First rights to land belong to the tiller who grows crops with his or her own hands. In the past, Agricultural Development Bank loans meant to uplift the peasant and small farmer financed and fattened the purses of big landlords instead. Every government to date has denied the minimum basic facilities to peasants who grow crops for all their fellow-citizens; in effect the foreign investor is being offered rights, perks and preferential treatment that our own citizens are being barred from in a sensitive sector that affects our sovereignty and survival. History is now about to repeat itself on a massive scale.
Industrial farming has historically exploited with massive capital investment for short-term high profits, which displaced and created few or no jobs for peasants, driving out local small entrepreneurs and factories out of business whose losses added to corporate consolidations. In America, the family farm is almost extinct. Corporate farming in Pakistan will concentrate vast, unlimited acreages in fewer hands with all the attendant diseconomies of scale applying to chemical monoculture and environmental degradation. The shortage of finite water supply means it will be diverted to where money is. Governments may not ignore the fact that all natural resources belong to the people and not even elected governments have the mandate to do as they please. It is a violation of civil and human rights and should be withdrawn immediately.

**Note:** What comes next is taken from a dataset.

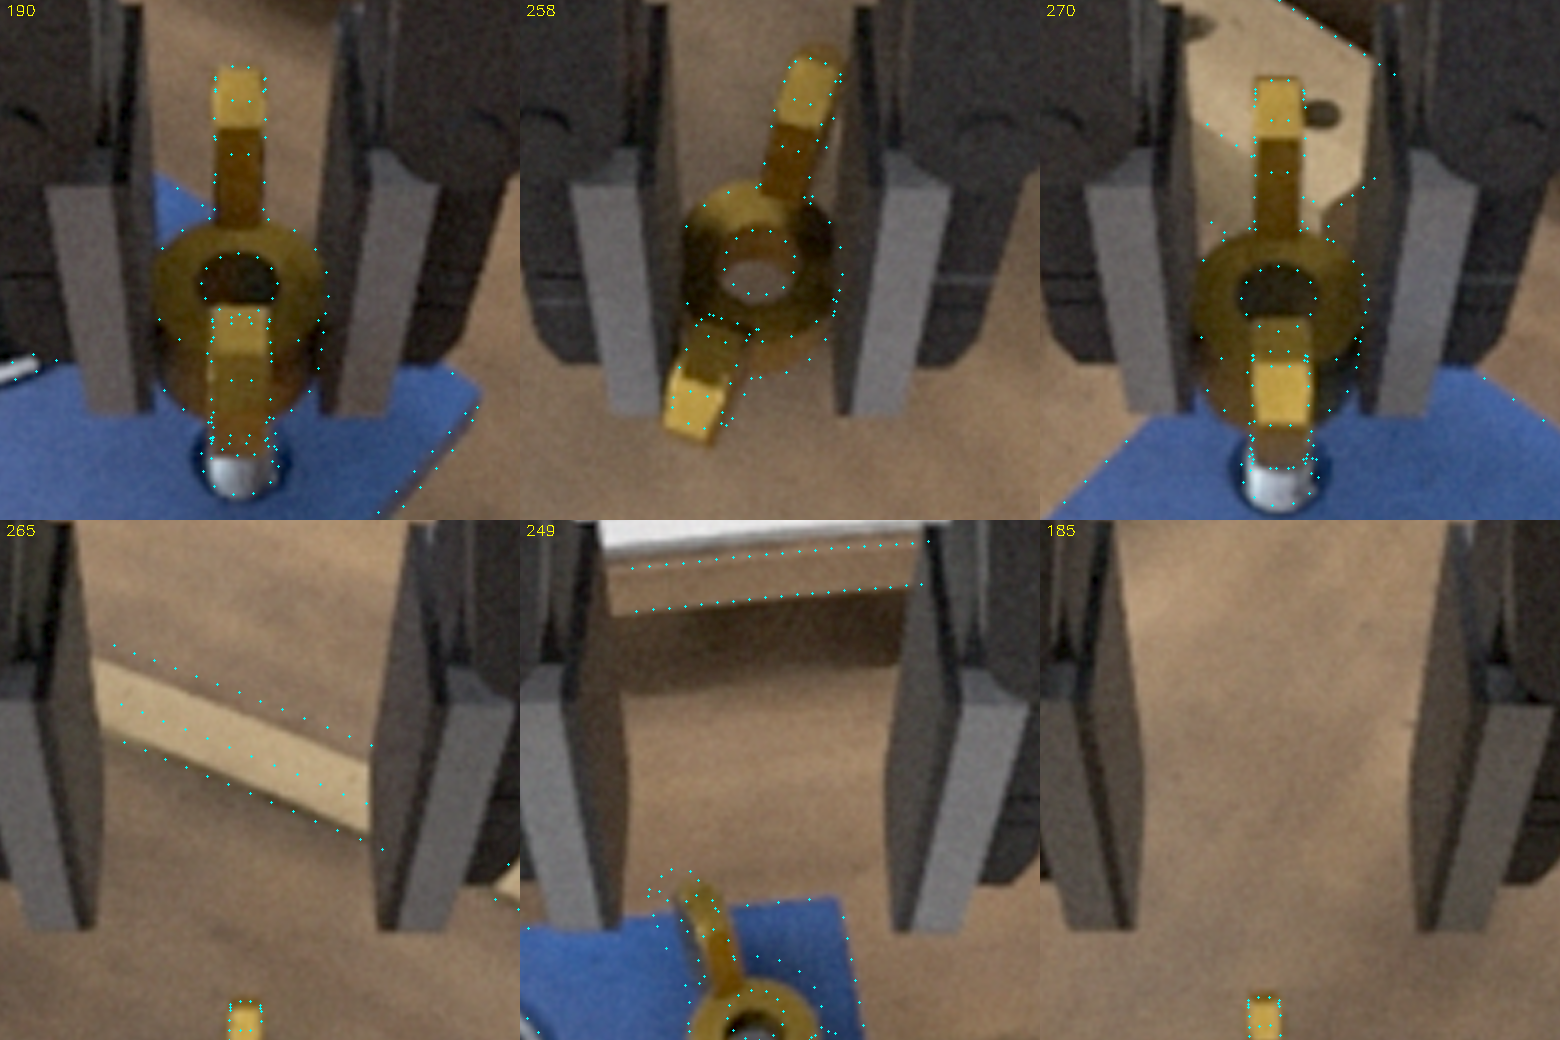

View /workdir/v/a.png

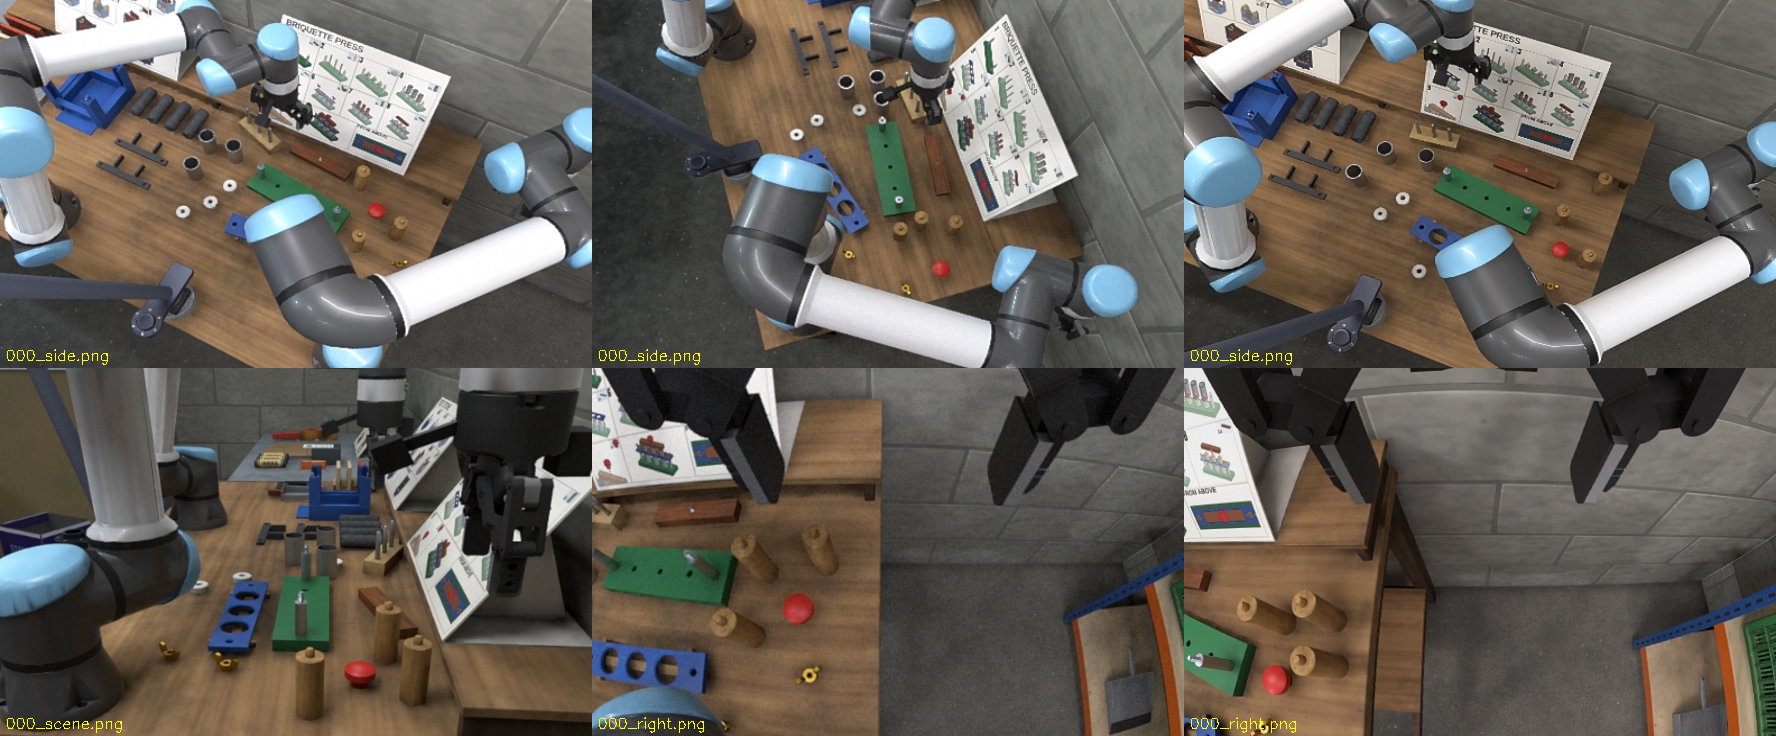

On the other hand, widespread re-distribution of land in small acreages (even as little as an acre or two) among lakhs of peasant-citizens, especially women who do over two-thirds of farm work anyway as low- paid or totally unpaid family labour, would produce several times higher total output per unit of land. This, through mixed-crops, chemical-free, cheap ecological farming, was the norm for thousands of years before the colonial introduction of plantation agriculture. It would require absolutely no foreign investment or loans; and as happened in Cuba, it would rid us of our self-imposed neo-colonial yoke. It only needs recognition of the rights of all citizens, not just a favoured few and the will to carry it through.